Print

Vietnamese Vermicelli Noodle Salad

5 Stars 4 Stars 3 Stars 2 Stars 1 Star

No reviews

This Vietnamese Vermicelli Noodle Salad is a fresh and colorful dish featuring tender rice noodles, crisp vegetables, fragrant herbs, and a tangy-sweet nuoc cham dressing. It’s commonly served with grilled chicken, shrimp, or tofu, making it a versatile meal perfect for any occasion!

Ingredients

Scale

For the Salad:

  • 6 oz dried vermicelli rice noodles
  • 1 cup shredded lettuce (romaine or butter lettuce)
  • 1 cup julienned carrots
  • 1 cup cucumber, julienned
  • ½ cup bean sprouts
  • ½ cup fresh mint leaves
  • ½ cup fresh cilantro leaves
  • ½ cup fresh Thai basil leaves
  • ½ cup crushed peanuts (for topping)
  • 1 tbsp toasted sesame seeds (optional)

Protein Options (Choose One):

  • 1 cup grilled chicken, shrimp, beef, or tofu (seasoned with soy sauce, garlic, and lemongrass)

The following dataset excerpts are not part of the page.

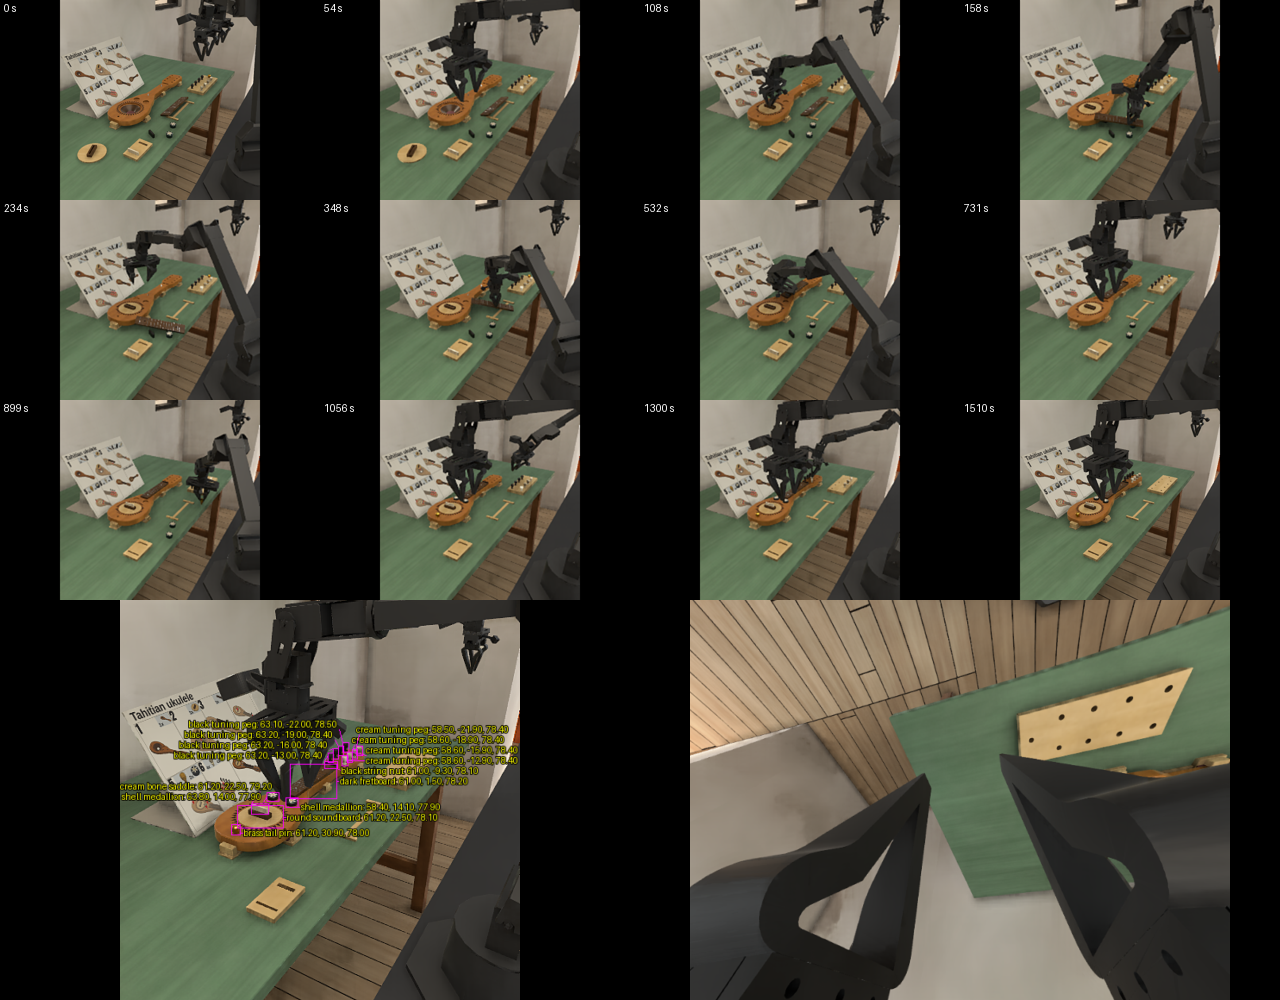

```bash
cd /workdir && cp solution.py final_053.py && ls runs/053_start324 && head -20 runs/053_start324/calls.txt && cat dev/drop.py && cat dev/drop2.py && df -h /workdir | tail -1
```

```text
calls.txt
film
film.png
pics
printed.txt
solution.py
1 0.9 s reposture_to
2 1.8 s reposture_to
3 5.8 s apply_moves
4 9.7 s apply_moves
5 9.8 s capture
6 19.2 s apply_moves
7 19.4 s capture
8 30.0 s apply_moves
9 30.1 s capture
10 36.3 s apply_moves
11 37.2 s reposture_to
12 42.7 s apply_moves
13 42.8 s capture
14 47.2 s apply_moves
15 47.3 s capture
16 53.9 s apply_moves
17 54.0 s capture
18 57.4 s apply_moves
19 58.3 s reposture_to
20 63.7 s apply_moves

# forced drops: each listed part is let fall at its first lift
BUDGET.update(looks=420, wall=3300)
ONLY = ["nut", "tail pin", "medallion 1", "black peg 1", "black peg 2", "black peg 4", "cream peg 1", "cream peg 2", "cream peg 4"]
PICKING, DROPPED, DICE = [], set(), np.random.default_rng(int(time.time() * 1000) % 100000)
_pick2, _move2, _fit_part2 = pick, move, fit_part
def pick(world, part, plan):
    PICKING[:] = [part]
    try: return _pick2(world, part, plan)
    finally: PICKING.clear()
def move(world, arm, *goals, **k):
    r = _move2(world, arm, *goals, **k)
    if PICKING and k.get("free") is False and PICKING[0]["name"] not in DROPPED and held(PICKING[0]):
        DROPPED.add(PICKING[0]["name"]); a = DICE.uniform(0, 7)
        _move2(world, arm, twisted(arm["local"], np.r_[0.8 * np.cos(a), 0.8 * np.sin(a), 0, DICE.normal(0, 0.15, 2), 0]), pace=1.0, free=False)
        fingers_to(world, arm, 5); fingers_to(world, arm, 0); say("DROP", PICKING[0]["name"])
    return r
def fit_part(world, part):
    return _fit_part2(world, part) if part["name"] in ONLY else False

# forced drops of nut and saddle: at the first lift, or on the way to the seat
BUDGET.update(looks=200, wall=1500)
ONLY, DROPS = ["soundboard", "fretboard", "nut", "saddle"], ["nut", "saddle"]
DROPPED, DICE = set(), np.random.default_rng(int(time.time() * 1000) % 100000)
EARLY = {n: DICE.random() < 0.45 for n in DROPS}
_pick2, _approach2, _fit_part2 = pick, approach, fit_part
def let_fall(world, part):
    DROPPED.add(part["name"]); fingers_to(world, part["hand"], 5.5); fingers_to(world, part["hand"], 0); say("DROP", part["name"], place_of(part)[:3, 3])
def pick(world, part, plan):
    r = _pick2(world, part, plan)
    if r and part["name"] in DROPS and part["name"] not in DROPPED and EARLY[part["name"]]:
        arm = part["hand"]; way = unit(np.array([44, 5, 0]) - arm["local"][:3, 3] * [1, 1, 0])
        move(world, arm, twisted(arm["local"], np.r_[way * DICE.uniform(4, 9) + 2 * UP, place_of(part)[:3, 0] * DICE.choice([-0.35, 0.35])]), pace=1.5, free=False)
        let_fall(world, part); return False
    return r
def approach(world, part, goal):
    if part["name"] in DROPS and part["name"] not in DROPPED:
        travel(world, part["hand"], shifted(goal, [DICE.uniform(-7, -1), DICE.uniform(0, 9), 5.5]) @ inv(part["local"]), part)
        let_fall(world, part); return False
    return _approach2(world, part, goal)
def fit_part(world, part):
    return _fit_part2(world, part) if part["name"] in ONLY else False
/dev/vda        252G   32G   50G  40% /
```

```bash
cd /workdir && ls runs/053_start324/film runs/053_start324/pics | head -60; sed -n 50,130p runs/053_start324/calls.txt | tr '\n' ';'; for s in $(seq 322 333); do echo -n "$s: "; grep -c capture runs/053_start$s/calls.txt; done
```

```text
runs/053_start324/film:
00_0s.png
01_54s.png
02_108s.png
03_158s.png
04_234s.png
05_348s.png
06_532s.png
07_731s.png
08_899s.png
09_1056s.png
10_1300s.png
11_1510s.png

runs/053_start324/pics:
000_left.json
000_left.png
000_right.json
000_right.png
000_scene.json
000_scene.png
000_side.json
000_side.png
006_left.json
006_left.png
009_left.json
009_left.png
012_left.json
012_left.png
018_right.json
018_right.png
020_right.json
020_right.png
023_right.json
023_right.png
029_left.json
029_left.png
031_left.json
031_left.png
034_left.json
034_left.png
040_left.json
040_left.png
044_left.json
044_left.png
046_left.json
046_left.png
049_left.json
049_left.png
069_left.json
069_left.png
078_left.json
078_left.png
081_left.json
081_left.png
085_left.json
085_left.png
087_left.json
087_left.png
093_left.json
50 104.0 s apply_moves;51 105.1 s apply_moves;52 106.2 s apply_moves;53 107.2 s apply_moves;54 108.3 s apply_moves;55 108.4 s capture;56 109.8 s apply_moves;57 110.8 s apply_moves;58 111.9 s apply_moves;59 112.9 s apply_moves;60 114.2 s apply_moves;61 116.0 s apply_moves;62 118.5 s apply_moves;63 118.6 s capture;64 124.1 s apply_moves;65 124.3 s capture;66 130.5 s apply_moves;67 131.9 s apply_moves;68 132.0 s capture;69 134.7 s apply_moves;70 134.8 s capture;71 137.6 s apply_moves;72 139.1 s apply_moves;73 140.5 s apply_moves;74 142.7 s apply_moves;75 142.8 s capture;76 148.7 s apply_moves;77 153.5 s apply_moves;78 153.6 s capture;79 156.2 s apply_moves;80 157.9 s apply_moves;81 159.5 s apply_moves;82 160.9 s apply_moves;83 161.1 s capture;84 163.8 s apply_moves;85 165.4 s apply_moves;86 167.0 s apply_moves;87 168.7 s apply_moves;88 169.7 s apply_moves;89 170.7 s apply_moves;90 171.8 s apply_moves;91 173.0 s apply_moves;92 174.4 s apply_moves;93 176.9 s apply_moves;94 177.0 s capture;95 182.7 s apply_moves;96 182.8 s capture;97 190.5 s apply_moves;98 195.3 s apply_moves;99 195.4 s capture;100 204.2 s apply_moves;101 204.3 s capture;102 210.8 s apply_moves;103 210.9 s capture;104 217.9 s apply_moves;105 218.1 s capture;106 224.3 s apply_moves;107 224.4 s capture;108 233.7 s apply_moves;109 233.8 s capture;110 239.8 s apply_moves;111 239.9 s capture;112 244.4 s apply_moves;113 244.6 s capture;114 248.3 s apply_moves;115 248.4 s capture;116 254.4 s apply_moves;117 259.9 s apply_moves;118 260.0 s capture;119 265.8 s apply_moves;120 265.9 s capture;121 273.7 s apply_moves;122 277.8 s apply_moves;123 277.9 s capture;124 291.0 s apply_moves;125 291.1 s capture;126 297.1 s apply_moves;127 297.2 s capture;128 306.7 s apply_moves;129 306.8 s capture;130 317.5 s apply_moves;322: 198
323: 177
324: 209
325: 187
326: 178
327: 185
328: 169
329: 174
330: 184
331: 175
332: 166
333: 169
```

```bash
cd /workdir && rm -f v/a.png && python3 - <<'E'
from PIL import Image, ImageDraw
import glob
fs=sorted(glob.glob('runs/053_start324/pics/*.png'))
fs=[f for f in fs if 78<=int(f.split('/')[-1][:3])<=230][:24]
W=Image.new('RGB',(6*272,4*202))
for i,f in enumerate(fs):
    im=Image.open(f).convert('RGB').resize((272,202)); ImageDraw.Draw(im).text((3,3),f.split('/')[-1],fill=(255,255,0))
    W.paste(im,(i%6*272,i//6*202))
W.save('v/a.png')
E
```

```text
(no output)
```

For the Dressing (Nuoc Cham):

  • ¼ cup fish sauce (or soy sauce for vegetarian)
  • 2 tbsp lime juice (freshly squeezed)
  • 2 tbsp rice vinegar
  • 2 tbsp sugar
  • 1 clove garlic, minced
  • 1 small red chili, thinly sliced (optional)
  • ¼ cup warm water

Instructions

  • Prepare the noodles: Cook the vermicelli noodles according to package instructions. Rinse with cold water and drain well. Set aside.
  • Make the dressing: In a small bowl, whisk together fish sauce, lime juice, rice vinegar, sugar, minced garlic, chili, and warm water until the sugar dissolves.
  • Assemble the salad: In serving bowls, layer the lettuce, cooked noodles, carrots, cucumber, and bean sprouts. Top with fresh herbs and your choice of protein.
  • Add toppings: Sprinkle crushed peanuts and sesame seeds over the salad.
  • Drizzle and serve: Pour the dressing over the salad just before serving. Toss gently and enjoy!

Notes

  • For extra flavor, marinate the protein in a mix of soy sauce, garlic, and lemongrass before grilling.
  • Store dressing separately if making ahead to keep veggies crisp.
  • Make it spicy by adding extra chili or Sriracha.